Le compostage de surface c’est le fait de mettre de la matière organique (comme les épluchures de fruits et légumes) à la surface de votre sol.


Pour rappel, le compostage de surface se pratique sous toutes les conditions (pleine terre et pots de fleurs) et toute l’année !


Le seul truc à surveiller (surtout en ville), c’est qu’il n’y est pas trop de dégâts de fait par les rongeurs ou autres (si c’est le cas, utilisez plutôt le mini-lombricomposteur).


Le compostage de surface se pratique sur et sous le paillage. Peu importe. L’un est plus esthétique que l’autre. Et sachez que le compostage sur le paillage a tendance à se déshydrater, ce qui ne le rend pas directement disponible pour votre sol.


Mais souvenez-vous d’une chose : dans la nature, la matière organique s’accumule sur le sol


Si vous ne trouvez définitivement pas de paillage, vous pouvez très bien faire du compostage de surface à même le terreau et petit à petit, il formera naturellement un paillage 😉



Pour ce qui est des bénéfices, le compostage de surface nourrit le sol, les micro-organismes qu’il héberge, les plantes et les mycorhizes.



Le compostage


Et oui, ce bon vieux composteur (ou lombricomposteur) n’est pas à négliger (surtout dans les périodes estivales où les épluchures de pastèques sont en abondance !).

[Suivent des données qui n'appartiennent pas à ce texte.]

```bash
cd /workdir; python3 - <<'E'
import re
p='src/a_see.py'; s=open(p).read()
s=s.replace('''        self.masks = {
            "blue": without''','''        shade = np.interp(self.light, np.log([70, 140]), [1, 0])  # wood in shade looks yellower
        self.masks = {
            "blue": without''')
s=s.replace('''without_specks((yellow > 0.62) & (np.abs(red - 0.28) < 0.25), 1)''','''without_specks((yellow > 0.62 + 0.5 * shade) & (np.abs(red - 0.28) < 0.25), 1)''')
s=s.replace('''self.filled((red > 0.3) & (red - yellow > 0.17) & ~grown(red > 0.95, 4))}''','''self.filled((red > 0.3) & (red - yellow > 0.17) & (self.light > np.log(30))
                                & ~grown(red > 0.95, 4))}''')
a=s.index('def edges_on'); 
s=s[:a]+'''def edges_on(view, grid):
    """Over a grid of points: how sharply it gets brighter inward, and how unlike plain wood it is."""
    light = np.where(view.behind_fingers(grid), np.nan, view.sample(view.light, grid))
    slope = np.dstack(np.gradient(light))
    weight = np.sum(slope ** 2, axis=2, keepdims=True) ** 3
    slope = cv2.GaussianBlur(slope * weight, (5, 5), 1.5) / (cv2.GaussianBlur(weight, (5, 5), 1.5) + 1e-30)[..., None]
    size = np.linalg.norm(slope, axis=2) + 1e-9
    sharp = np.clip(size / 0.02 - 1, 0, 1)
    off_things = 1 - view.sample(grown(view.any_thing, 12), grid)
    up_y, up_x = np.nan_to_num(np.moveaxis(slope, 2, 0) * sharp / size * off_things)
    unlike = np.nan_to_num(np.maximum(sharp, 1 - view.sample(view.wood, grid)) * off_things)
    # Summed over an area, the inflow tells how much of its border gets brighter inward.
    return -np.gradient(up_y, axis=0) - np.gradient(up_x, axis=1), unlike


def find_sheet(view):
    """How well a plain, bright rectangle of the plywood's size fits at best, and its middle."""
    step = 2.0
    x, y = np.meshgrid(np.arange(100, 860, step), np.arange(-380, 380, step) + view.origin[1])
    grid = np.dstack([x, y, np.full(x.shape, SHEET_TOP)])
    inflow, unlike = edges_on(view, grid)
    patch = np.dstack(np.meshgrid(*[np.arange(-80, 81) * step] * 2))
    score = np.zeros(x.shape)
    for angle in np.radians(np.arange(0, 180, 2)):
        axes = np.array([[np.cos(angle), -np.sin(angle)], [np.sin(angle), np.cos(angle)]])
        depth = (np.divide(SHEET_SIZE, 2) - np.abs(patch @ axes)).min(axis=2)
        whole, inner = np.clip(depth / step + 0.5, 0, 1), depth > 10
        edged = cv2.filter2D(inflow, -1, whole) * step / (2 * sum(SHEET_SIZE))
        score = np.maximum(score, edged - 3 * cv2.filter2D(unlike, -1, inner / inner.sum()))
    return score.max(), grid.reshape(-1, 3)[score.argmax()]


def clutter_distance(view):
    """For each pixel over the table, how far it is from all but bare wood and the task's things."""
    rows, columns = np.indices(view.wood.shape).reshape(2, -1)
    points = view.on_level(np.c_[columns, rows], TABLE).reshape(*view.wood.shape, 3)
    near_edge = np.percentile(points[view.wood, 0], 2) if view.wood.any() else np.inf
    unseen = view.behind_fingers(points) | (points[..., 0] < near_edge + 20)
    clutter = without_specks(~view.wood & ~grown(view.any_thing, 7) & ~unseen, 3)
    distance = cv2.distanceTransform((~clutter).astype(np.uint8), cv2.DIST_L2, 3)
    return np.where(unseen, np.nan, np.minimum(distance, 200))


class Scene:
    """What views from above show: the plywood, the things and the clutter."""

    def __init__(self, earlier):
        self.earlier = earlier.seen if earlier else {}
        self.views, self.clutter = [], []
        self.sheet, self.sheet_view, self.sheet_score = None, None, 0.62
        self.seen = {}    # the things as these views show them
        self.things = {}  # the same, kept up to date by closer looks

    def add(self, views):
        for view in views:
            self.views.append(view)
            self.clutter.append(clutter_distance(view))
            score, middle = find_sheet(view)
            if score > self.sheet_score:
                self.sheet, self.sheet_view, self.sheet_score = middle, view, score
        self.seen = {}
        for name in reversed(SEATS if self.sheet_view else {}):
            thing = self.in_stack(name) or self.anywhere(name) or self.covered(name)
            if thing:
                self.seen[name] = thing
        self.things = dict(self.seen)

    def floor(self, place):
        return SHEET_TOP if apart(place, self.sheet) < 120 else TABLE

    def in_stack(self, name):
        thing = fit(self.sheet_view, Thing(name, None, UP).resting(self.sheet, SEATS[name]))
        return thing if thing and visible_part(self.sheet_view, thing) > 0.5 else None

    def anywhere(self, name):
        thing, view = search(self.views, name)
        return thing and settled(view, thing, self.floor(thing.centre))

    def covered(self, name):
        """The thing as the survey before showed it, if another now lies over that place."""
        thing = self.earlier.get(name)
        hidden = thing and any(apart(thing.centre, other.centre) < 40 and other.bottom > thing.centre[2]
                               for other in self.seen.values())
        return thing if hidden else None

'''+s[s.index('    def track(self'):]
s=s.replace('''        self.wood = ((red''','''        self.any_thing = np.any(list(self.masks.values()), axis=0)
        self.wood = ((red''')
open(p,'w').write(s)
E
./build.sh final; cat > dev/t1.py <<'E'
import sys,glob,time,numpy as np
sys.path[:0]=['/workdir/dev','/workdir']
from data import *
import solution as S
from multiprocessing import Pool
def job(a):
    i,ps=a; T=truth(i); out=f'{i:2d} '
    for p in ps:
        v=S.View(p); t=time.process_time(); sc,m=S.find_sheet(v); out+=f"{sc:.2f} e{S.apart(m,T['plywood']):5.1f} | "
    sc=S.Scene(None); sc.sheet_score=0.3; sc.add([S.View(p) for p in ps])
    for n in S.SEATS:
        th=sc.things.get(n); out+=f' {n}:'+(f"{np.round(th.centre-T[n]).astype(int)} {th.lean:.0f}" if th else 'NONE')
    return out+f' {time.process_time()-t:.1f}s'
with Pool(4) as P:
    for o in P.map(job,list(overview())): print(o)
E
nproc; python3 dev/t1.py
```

Le compostage crée de l’humus pour faire les semis. En plus de ça, un lombricomposteur crée du jus de lombrics (engrais naturel) et vous permet d’avoir des vers de compost tout au long de l’année (idéal pour lancer un composteur ou une culture en lasagne).




Le semis spontané


Le semis spontané c’est le fait de laisser monter en graine toutes les plantes que vous aimez. Ainsi, elles se resèment toute seule !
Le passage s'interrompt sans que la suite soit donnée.